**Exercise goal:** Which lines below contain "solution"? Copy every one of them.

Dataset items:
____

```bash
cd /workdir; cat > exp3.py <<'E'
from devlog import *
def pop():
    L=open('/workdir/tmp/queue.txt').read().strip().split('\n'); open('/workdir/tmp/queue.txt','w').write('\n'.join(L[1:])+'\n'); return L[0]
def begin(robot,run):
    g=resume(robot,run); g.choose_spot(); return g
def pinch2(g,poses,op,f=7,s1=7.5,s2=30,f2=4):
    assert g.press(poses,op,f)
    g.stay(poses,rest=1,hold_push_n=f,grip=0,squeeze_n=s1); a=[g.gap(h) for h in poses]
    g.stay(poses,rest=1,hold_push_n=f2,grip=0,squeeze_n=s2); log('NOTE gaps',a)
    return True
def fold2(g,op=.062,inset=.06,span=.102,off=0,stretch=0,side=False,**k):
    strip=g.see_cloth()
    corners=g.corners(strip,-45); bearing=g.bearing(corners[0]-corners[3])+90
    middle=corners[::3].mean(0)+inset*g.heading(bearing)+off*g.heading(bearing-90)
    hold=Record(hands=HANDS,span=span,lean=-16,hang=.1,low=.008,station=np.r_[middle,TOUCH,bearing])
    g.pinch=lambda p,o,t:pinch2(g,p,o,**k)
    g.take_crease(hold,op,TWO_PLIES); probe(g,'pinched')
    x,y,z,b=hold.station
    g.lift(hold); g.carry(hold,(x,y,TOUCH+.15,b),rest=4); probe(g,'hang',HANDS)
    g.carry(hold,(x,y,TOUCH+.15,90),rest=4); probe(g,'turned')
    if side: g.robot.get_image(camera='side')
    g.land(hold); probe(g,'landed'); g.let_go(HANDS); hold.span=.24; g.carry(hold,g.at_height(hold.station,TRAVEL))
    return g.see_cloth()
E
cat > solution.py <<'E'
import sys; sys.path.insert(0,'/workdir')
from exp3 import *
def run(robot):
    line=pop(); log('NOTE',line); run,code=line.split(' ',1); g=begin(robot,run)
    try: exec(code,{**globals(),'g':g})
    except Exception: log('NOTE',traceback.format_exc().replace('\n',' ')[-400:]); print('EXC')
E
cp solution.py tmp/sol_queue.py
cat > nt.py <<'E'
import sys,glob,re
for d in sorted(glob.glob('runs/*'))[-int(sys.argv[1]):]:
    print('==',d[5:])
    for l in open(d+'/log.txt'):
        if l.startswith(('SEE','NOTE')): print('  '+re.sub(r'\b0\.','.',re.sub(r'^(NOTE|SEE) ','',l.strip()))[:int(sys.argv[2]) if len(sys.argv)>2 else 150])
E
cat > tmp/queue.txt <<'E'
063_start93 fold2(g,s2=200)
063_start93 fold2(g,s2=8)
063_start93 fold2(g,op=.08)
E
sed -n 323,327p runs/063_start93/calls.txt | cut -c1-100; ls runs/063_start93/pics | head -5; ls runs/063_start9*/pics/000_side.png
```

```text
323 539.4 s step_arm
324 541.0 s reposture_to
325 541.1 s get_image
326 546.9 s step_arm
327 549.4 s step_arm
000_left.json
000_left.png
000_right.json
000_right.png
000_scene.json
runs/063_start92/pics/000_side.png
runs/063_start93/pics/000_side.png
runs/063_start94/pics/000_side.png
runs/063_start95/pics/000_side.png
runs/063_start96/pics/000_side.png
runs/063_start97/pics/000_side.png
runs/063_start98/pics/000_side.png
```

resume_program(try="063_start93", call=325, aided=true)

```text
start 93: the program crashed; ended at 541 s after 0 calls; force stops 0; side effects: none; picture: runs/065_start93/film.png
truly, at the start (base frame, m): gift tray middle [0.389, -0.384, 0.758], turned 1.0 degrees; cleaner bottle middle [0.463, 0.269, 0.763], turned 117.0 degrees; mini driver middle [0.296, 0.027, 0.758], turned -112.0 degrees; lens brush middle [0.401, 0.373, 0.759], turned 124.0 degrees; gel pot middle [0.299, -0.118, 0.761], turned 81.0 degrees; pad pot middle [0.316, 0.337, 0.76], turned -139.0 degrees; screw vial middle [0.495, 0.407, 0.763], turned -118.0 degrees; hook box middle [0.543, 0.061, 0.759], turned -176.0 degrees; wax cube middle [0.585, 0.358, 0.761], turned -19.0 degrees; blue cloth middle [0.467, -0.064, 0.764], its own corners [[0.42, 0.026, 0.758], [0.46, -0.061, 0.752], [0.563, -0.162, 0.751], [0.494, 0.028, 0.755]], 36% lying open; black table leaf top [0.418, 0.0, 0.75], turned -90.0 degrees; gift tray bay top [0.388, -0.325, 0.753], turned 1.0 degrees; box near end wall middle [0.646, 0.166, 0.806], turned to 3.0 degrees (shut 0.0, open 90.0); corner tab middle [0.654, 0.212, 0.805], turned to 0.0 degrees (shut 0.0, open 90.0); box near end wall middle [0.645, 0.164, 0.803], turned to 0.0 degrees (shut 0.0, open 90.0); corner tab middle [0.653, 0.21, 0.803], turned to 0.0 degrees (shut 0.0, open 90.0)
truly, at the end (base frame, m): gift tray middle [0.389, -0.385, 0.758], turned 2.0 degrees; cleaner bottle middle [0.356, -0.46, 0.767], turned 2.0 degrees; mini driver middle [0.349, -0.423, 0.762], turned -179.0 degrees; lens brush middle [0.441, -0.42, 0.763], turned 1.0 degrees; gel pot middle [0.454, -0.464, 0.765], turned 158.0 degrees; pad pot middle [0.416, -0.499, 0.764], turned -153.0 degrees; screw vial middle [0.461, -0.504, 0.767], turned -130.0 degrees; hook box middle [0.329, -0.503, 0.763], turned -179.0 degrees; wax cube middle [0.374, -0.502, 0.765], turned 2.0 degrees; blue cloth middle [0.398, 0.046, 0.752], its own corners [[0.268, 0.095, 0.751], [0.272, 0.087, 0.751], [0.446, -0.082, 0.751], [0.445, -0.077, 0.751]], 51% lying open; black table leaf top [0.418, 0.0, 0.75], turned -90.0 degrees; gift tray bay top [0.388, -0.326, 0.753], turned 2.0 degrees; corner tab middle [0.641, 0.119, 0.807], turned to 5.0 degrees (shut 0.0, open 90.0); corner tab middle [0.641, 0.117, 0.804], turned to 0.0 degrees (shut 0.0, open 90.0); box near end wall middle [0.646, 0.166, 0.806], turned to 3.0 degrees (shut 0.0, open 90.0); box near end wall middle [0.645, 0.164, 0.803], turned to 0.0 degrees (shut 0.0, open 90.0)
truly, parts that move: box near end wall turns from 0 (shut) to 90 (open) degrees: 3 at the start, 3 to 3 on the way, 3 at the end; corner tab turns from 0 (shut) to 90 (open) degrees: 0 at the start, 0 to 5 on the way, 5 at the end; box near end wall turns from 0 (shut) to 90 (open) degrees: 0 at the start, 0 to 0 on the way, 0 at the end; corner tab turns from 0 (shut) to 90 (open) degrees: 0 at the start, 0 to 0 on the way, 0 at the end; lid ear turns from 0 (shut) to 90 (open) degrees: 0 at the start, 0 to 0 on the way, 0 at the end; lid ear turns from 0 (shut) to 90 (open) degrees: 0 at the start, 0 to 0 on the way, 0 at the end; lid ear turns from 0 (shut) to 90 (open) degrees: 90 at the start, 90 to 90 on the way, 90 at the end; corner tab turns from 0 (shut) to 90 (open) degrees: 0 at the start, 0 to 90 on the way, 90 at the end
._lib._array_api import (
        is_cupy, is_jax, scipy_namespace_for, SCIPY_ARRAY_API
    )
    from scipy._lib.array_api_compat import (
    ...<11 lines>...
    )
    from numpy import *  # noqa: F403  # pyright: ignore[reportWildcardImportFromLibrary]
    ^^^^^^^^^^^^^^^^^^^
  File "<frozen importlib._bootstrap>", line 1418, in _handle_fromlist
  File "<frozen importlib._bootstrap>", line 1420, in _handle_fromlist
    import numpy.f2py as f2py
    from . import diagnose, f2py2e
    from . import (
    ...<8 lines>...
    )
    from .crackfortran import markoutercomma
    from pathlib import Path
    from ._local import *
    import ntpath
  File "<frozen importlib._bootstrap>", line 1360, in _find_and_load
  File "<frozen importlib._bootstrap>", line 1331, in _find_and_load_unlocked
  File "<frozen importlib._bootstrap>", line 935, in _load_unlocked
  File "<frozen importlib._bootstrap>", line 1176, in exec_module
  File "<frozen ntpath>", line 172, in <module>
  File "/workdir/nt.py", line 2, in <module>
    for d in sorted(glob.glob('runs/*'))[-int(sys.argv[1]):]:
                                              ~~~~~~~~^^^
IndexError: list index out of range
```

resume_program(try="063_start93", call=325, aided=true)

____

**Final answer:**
cat > solution.py <<'E'
cp solution.py tmp/sol_queue.py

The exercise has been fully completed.